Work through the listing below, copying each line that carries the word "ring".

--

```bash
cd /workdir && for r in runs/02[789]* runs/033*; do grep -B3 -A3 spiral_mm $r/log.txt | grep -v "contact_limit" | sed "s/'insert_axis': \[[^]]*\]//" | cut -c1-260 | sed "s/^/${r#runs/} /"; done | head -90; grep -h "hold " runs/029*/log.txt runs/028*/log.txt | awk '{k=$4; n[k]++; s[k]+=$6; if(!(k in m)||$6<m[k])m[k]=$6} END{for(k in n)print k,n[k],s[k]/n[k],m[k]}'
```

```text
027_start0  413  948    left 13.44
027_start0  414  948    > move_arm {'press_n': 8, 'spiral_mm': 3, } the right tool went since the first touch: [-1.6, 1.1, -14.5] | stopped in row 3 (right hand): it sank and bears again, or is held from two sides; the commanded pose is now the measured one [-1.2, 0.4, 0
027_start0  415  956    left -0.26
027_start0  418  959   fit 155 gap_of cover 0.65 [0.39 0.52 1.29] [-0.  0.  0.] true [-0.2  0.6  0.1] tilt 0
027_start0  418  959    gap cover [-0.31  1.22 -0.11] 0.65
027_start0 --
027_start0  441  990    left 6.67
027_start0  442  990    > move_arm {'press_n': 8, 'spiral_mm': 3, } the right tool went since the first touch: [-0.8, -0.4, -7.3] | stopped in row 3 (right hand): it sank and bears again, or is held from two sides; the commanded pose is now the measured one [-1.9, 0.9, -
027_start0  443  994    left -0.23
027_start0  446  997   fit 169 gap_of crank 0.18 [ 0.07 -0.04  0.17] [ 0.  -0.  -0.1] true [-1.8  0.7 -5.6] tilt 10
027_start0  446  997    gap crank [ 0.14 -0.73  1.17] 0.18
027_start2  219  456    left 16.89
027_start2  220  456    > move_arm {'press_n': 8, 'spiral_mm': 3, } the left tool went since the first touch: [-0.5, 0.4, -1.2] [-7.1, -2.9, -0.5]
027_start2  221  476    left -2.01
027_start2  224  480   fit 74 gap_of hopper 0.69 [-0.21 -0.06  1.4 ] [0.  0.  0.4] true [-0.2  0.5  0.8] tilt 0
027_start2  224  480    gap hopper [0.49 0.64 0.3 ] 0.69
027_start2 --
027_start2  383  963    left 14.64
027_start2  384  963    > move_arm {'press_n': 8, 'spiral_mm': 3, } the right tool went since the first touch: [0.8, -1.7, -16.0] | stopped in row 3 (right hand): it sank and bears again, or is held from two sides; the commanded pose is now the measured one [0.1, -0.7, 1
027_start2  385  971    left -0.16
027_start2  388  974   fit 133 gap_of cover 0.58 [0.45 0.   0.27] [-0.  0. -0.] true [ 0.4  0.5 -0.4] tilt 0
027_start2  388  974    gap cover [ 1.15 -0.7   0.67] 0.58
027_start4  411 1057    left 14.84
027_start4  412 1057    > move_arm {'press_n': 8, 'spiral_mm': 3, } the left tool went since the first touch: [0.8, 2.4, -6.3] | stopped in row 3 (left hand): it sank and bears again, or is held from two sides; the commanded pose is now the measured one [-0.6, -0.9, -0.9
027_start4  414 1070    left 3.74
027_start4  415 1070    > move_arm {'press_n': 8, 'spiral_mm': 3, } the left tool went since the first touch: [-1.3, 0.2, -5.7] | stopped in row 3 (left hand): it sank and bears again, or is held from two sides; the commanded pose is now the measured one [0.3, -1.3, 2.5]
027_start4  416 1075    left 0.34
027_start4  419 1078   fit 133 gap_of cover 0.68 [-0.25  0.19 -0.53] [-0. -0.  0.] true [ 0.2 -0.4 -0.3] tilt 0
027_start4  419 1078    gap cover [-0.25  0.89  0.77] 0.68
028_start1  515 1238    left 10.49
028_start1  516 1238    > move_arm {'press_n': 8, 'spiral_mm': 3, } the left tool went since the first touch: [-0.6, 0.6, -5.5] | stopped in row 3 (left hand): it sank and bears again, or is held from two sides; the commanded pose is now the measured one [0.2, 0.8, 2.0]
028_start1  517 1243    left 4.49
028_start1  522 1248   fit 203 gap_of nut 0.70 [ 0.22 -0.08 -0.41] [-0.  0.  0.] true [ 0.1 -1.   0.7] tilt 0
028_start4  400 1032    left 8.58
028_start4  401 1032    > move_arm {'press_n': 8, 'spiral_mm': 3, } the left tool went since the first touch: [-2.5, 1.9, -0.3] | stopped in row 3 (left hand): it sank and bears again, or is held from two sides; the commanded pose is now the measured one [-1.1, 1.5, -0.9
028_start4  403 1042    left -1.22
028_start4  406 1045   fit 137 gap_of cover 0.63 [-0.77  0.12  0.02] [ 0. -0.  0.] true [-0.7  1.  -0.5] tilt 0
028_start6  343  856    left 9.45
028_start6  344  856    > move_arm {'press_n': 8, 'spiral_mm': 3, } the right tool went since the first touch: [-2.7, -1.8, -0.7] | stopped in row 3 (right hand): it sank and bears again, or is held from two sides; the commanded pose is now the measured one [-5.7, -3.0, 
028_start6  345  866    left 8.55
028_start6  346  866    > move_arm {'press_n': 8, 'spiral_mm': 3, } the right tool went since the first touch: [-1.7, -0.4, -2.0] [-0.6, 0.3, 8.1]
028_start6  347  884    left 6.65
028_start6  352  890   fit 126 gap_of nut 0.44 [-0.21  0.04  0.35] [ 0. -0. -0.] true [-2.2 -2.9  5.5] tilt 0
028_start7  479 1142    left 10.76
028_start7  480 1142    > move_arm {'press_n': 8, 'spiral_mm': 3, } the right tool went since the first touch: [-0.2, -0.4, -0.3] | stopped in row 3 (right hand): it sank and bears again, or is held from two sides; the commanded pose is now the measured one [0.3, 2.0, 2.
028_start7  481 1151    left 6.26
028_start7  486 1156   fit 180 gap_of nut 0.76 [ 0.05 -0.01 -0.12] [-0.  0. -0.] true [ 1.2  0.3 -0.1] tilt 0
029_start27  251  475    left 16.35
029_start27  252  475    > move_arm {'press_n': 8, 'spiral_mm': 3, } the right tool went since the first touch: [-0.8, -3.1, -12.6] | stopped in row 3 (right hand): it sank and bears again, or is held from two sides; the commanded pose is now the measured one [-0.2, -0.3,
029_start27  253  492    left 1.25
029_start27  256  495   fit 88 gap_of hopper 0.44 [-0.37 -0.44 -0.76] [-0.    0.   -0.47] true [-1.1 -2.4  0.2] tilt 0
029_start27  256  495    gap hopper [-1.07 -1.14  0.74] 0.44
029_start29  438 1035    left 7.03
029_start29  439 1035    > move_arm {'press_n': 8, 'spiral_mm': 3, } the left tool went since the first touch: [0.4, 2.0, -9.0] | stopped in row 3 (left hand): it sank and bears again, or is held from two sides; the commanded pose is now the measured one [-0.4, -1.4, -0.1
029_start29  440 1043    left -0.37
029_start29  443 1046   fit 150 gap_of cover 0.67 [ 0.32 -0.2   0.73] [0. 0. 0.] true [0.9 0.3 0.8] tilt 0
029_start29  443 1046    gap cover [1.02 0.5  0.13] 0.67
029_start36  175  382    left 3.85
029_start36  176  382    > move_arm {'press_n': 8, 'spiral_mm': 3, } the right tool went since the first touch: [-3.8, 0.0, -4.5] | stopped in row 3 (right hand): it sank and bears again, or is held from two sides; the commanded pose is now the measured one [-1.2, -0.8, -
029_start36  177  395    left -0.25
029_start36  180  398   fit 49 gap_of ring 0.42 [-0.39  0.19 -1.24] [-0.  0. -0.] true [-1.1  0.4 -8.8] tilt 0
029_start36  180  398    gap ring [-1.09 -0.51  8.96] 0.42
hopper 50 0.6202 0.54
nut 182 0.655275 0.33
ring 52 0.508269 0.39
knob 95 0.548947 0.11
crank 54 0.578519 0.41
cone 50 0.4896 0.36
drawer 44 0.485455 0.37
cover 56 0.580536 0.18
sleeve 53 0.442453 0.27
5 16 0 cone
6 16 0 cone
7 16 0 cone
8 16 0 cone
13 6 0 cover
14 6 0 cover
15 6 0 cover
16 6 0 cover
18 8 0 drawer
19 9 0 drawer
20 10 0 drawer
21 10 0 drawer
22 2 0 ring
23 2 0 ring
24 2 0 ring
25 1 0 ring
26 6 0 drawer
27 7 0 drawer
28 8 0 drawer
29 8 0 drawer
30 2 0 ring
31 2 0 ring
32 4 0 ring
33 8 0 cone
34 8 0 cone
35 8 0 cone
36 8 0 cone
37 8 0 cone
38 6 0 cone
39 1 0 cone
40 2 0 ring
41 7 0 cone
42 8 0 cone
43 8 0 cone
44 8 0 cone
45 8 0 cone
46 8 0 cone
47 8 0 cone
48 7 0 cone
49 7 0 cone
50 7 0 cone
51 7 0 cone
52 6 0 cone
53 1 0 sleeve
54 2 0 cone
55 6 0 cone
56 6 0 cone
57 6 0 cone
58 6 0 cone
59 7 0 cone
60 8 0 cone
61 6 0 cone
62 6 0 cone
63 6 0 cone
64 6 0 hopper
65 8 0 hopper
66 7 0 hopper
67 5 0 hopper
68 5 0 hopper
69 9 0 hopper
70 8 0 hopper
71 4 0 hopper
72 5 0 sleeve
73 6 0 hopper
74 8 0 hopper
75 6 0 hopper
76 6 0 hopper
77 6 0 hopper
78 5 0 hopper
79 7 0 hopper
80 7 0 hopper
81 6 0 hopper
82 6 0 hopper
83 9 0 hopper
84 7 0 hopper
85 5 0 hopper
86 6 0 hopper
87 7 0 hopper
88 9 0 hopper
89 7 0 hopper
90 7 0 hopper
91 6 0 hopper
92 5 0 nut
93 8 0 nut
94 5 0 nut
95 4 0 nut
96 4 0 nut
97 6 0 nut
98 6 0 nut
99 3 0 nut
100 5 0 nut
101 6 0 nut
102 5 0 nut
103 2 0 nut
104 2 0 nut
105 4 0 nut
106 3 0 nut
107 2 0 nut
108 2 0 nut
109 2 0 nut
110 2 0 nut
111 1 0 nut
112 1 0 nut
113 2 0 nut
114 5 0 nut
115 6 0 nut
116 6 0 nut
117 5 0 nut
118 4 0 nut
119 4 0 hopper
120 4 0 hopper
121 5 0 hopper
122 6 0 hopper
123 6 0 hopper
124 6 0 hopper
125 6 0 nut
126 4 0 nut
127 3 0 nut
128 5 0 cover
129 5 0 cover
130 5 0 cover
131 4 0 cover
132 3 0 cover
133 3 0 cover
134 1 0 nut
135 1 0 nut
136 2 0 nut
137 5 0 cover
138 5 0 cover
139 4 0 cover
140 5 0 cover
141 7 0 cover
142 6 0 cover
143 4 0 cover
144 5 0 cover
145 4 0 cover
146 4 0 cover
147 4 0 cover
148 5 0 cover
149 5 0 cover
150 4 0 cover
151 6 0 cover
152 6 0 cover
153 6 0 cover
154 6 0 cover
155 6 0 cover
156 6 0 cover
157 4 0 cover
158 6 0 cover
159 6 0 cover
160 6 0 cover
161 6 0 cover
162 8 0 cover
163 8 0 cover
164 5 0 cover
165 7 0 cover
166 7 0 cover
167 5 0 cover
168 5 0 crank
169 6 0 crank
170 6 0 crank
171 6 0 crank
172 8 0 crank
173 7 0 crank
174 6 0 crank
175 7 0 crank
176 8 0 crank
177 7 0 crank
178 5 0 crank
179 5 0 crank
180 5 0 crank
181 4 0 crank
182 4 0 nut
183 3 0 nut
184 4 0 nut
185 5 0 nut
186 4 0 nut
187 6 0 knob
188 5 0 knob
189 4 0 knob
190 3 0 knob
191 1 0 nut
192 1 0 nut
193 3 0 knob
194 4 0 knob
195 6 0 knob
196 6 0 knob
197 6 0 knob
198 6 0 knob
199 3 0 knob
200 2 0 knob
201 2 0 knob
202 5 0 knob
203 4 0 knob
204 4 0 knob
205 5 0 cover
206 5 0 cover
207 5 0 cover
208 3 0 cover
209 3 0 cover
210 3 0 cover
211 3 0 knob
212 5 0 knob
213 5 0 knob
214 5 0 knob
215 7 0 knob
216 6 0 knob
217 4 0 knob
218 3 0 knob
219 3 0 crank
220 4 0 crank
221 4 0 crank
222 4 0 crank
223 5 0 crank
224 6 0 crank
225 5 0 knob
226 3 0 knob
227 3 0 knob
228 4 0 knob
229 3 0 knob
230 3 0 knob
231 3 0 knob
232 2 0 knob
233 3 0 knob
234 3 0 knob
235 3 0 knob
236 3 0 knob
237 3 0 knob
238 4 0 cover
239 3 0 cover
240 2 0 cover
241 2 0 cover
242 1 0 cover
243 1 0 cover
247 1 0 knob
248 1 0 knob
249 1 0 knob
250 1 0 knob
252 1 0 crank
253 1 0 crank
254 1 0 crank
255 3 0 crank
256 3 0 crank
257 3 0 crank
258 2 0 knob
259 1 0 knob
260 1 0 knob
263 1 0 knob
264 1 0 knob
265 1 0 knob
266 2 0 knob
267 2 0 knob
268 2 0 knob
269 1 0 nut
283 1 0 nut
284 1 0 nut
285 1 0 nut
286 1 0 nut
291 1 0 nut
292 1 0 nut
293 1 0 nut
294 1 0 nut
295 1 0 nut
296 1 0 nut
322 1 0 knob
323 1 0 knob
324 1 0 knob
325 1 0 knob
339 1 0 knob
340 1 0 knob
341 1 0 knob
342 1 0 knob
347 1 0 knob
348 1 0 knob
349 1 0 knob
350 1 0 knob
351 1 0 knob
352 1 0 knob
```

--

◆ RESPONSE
029_start36  180  398   fit 49 gap_of ring 0.42 [-0.39  0.19 -1.24] [-0.  0. -0.] true [-1.1  0.4 -8.8] tilt 0
029_start36  180  398    gap ring [-1.09 -0.51  8.96] 0.42
ring 52 0.508269 0.39
22 2 0 ring
23 2 0 ring
24 2 0 ring
25 1 0 ring
30 2 0 ring
31 2 0 ring
32 4 0 ring
40 2 0 ring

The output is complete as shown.